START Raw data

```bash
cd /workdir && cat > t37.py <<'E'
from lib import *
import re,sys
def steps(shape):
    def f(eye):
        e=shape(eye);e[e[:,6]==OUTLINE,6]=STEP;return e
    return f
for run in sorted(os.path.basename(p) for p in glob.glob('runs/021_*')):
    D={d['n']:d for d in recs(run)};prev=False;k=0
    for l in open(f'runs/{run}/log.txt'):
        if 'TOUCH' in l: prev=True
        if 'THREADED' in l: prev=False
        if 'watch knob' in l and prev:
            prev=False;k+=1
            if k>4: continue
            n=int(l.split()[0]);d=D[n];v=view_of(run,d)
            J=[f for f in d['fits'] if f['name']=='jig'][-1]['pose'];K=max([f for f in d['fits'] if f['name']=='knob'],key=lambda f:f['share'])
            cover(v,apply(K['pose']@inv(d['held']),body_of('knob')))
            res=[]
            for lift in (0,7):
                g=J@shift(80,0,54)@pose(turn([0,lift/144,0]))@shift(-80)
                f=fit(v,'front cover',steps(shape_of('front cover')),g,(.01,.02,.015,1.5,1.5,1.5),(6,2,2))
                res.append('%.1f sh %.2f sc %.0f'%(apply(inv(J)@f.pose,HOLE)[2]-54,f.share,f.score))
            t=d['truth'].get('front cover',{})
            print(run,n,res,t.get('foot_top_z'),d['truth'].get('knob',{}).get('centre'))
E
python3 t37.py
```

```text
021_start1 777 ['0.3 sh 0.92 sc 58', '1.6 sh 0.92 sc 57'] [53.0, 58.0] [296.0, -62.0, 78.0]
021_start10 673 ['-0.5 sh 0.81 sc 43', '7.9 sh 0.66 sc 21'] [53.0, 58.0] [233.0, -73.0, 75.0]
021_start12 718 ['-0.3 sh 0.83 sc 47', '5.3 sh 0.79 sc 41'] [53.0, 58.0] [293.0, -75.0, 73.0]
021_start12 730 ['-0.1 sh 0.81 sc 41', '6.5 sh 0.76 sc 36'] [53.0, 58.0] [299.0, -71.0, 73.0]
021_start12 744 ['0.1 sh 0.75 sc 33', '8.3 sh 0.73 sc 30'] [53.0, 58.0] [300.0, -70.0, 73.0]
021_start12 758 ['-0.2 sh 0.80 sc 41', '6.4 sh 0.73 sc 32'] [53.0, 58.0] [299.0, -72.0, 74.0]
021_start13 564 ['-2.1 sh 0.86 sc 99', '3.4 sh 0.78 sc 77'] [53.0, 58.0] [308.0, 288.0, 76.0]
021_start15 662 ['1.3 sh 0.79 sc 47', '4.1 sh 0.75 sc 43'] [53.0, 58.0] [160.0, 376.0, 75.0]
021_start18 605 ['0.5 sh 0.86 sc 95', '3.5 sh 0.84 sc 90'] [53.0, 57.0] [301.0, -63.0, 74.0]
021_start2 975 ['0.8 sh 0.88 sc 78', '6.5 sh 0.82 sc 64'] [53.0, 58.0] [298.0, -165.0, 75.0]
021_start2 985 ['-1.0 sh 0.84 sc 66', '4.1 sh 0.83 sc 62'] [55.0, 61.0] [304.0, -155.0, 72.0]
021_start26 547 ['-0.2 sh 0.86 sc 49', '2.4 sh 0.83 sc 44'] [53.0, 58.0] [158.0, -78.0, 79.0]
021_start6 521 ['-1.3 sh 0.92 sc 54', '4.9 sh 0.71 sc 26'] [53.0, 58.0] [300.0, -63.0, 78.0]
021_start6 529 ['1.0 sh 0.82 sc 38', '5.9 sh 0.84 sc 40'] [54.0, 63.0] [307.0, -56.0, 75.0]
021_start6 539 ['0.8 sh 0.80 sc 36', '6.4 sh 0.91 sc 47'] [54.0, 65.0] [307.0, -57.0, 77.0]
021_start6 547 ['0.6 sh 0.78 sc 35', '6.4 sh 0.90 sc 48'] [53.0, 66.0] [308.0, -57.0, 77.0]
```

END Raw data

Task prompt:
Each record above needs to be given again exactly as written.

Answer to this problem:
```bash
cd /workdir && cat > t37.py <<'E'
from lib import *
import re,sys
def steps(shape):
    def f(eye):
        e=shape(eye);e[e[:,6]==OUTLINE,6]=STEP;return e
    return f
for run in sorted(os.path.basename(p) for p in glob.glob('runs/021_*')):
    D={d['n']:d for d in recs(run)};prev=False;k=0
    for l in open(f'runs/{run}/log.txt'):
        if 'TOUCH' in l: prev=True
        if 'THREADED' in l: prev=False
        if 'watch knob' in l and prev:
            prev=False;k+=1
            if k>4: continue
            n=int(l.split()[0]);d=D[n];v=view_of(run,d)
            J=[f for f in d['fits'] if f['name']=='jig'][-1]['pose'];K=max([f for f in d['fits'] if f['name']=='knob'],key=lambda f:f['share'])
            cover(v,apply(K['pose']@inv(d['held']),body_of('knob')))
            res=[]
            for lift in (0,7):
                g=J@shift(80,0,54)@pose(turn([0,lift/144,0]))@shift(-80)
                f=fit(v,'front cover',steps(shape_of('front cover')),g,(.01,.02,.015,1.5,1.5,1.5),(6,2,2))
                res.append('%.1f sh %.2f sc %.0f'%(apply(inv(J)@f.pose,HOLE)[2]-54,f.share,f.score))
            t=d['truth'].get('front cover',{})
            print(run,n,res,t.get('foot_top_z'),d['truth'].get('knob',{}).get('centre'))
E
python3 t37.py
```

```text
021_start1 777 ['0.3 sh 0.92 sc 58', '1.6 sh 0.92 sc 57'] [53.0, 58.0] [296.0, -62.0, 78.0]
021_start10 673 ['-0.5 sh 0.81 sc 43', '7.9 sh 0.66 sc 21'] [53.0, 58.0] [233.0, -73.0, 75.0]
021_start12 718 ['-0.3 sh 0.83 sc 47', '5.3 sh 0.79 sc 41'] [53.0, 58.0] [293.0, -75.0, 73.0]
021_start12 730 ['-0.1 sh 0.81 sc 41', '6.5 sh 0.76 sc 36'] [53.0, 58.0] [299.0, -71.0, 73.0]
021_start12 744 ['0.1 sh 0.75 sc 33', '8.3 sh 0.73 sc 30'] [53.0, 58.0] [300.0, -70.0, 73.0]
021_start12 758 ['-0.2 sh 0.80 sc 41', '6.4 sh 0.73 sc 32'] [53.0, 58.0] [299.0, -72.0, 74.0]
021_start13 564 ['-2.1 sh 0.86 sc 99', '3.4 sh 0.78 sc 77'] [53.0, 58.0] [308.0, 288.0, 76.0]
021_start15 662 ['1.3 sh 0.79 sc 47', '4.1 sh 0.75 sc 43'] [53.0, 58.0] [160.0, 376.0, 75.0]
021_start18 605 ['0.5 sh 0.86 sc 95', '3.5 sh 0.84 sc 90'] [53.0, 57.0] [301.0, -63.0, 74.0]
021_start2 975 ['0.8 sh 0.88 sc 78', '6.5 sh 0.82 sc 64'] [53.0, 58.0] [298.0, -165.0, 75.0]
021_start2 985 ['-1.0 sh 0.84 sc 66', '4.1 sh 0.83 sc 62'] [55.0, 61.0] [304.0, -155.0, 72.0]
021_start26 547 ['-0.2 sh 0.86 sc 49', '2.4 sh 0.83 sc 44'] [53.0, 58.0] [158.0, -78.0, 79.0]
021_start6 521 ['-1.3 sh 0.92 sc 54', '4.9 sh 0.71 sc 26'] [53.0, 58.0] [300.0, -63.0, 78.0]
021_start6 529 ['1.0 sh 0.82 sc 38', '5.9 sh 0.84 sc 40'] [54.0, 63.0] [307.0, -56.0, 75.0]
021_start6 539 ['0.8 sh 0.80 sc 36', '6.4 sh 0.91 sc 47'] [54.0, 65.0] [307.0, -57.0, 77.0]
021_start6 547 ['0.6 sh 0.78 sc 35', '6.4 sh 0.90 sc 48'] [53.0, 66.0] [308.0, -57.0, 77.0]
```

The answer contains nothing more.